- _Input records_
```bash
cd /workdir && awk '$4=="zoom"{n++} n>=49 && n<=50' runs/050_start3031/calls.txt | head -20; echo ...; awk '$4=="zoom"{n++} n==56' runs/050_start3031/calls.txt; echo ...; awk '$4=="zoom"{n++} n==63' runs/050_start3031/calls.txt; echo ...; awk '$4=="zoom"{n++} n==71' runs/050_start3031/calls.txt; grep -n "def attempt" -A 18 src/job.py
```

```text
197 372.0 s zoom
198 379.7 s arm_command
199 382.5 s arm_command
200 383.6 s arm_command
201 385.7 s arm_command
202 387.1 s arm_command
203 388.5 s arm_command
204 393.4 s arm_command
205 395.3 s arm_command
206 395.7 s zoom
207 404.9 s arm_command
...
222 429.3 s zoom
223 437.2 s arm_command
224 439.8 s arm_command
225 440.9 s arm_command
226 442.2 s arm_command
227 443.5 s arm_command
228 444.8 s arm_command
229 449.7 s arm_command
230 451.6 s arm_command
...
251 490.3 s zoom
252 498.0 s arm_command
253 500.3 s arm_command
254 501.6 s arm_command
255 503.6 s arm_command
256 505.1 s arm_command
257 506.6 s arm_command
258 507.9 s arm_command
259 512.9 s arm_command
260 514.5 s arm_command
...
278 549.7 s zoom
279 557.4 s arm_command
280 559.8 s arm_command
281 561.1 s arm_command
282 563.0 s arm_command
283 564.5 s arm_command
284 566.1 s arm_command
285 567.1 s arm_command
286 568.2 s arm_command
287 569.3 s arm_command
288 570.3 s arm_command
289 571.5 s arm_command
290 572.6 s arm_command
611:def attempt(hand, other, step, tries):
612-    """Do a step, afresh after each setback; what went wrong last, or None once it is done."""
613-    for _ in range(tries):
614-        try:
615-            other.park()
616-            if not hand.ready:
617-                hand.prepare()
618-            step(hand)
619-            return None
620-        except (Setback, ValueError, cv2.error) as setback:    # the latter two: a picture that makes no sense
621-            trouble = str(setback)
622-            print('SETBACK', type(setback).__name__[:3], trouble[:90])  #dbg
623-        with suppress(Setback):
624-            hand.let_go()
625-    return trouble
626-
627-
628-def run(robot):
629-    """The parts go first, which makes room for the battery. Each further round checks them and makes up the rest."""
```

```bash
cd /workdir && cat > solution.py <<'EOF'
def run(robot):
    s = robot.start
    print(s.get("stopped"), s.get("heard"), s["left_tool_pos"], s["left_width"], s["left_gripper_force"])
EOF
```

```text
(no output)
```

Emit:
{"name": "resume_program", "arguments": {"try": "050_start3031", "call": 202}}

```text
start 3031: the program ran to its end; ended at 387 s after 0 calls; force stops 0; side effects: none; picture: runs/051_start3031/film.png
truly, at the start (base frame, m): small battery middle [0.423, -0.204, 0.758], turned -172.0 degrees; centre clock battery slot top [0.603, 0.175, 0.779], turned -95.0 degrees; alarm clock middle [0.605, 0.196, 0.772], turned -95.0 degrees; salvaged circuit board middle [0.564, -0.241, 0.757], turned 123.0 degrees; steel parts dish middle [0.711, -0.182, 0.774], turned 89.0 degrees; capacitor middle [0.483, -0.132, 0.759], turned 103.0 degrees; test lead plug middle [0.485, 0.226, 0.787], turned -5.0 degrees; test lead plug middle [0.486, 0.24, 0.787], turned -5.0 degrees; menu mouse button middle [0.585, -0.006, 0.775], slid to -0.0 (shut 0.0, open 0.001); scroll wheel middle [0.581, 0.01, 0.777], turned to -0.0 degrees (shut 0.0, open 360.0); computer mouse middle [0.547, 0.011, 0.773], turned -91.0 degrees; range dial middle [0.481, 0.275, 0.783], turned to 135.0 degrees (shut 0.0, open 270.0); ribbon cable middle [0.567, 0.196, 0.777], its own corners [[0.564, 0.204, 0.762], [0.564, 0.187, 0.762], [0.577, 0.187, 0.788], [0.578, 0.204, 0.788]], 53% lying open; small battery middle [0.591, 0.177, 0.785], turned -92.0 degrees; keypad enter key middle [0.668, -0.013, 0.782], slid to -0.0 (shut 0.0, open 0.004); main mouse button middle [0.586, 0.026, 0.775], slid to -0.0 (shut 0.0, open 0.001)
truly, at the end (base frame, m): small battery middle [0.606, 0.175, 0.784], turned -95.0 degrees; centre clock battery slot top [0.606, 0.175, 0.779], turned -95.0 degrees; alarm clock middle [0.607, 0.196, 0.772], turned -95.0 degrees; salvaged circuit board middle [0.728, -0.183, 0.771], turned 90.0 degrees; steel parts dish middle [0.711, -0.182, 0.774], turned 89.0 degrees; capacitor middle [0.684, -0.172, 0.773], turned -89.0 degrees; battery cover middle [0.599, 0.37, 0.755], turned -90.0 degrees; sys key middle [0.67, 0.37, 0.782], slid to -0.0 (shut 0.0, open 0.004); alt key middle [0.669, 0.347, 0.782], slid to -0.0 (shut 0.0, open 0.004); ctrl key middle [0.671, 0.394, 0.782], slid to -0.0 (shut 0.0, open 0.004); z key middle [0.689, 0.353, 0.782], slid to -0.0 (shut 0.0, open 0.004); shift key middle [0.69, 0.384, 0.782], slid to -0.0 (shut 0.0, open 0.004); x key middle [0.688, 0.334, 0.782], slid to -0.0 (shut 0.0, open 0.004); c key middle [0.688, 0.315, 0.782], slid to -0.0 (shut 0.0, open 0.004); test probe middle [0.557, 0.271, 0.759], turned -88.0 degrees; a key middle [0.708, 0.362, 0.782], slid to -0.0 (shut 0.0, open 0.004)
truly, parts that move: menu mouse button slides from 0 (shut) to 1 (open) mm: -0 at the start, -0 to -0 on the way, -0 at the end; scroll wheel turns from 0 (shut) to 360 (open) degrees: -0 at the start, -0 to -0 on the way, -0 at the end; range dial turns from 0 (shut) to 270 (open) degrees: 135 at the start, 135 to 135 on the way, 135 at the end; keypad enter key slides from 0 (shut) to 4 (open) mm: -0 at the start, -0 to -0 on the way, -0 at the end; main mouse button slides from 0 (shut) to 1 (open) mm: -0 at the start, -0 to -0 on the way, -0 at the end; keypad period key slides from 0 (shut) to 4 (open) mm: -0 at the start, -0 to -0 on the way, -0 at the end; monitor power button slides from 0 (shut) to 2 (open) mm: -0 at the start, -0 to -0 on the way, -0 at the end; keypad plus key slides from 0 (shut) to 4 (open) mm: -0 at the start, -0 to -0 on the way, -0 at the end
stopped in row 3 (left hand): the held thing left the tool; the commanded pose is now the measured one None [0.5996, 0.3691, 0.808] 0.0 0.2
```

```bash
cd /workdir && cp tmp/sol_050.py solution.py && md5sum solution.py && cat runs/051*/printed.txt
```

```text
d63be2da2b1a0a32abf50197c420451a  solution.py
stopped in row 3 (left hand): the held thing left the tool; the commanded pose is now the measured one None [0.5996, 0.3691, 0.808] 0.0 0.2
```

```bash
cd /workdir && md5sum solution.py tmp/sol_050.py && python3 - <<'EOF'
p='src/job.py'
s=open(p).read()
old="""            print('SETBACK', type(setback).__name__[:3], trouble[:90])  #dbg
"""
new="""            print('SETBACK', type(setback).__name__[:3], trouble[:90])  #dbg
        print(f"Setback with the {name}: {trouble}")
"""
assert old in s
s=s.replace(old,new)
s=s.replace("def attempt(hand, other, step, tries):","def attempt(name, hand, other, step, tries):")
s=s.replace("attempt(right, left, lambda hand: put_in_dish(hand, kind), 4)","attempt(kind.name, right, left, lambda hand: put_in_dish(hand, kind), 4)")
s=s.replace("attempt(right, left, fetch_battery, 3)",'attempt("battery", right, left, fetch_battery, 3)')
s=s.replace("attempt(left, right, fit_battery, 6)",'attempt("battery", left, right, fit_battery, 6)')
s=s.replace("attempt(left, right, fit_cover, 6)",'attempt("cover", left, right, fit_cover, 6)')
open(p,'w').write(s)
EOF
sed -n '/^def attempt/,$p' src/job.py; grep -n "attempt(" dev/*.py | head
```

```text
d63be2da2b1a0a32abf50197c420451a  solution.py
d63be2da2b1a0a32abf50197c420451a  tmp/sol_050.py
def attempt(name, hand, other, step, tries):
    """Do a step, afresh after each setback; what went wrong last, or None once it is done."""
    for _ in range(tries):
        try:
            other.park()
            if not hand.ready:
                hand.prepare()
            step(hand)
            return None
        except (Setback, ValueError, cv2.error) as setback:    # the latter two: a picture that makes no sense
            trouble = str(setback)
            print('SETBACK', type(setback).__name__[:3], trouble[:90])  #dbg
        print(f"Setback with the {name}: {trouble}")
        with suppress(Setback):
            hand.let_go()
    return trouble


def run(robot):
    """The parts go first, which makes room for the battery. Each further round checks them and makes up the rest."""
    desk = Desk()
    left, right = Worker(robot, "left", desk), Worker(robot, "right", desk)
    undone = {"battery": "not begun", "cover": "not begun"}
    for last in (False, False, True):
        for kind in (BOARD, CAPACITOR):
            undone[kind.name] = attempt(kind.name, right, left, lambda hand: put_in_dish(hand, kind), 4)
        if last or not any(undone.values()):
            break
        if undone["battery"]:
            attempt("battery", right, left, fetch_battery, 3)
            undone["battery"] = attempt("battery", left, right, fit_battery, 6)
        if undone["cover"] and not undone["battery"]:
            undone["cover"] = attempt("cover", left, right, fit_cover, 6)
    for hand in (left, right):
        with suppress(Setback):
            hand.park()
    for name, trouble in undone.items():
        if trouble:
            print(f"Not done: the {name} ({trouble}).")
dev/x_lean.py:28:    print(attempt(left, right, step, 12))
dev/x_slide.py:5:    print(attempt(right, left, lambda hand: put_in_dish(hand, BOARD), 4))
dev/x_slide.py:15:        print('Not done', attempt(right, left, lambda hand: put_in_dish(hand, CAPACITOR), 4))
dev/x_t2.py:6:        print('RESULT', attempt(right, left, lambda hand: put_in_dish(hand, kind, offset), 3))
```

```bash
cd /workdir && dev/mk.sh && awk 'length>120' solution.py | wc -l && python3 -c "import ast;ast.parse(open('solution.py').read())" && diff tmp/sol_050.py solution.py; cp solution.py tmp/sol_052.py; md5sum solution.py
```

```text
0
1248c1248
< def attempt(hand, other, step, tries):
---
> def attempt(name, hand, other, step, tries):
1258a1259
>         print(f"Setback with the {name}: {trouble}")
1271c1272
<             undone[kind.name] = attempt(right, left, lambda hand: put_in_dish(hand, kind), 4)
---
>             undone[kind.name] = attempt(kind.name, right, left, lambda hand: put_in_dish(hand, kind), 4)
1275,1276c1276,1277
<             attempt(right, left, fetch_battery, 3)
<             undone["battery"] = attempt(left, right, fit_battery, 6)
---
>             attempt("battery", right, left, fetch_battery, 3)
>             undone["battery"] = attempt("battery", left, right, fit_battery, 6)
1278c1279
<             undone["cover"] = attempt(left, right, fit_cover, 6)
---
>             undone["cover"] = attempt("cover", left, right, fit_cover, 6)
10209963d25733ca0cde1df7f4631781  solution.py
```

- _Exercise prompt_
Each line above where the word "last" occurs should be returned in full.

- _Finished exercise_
612-    """Do a step, afresh after each setback; what went wrong last, or None once it is done."""
    """Do a step, afresh after each setback; what went wrong last, or None once it is done."""
    for last in (False, False, True):
        if last or not any(undone.values()):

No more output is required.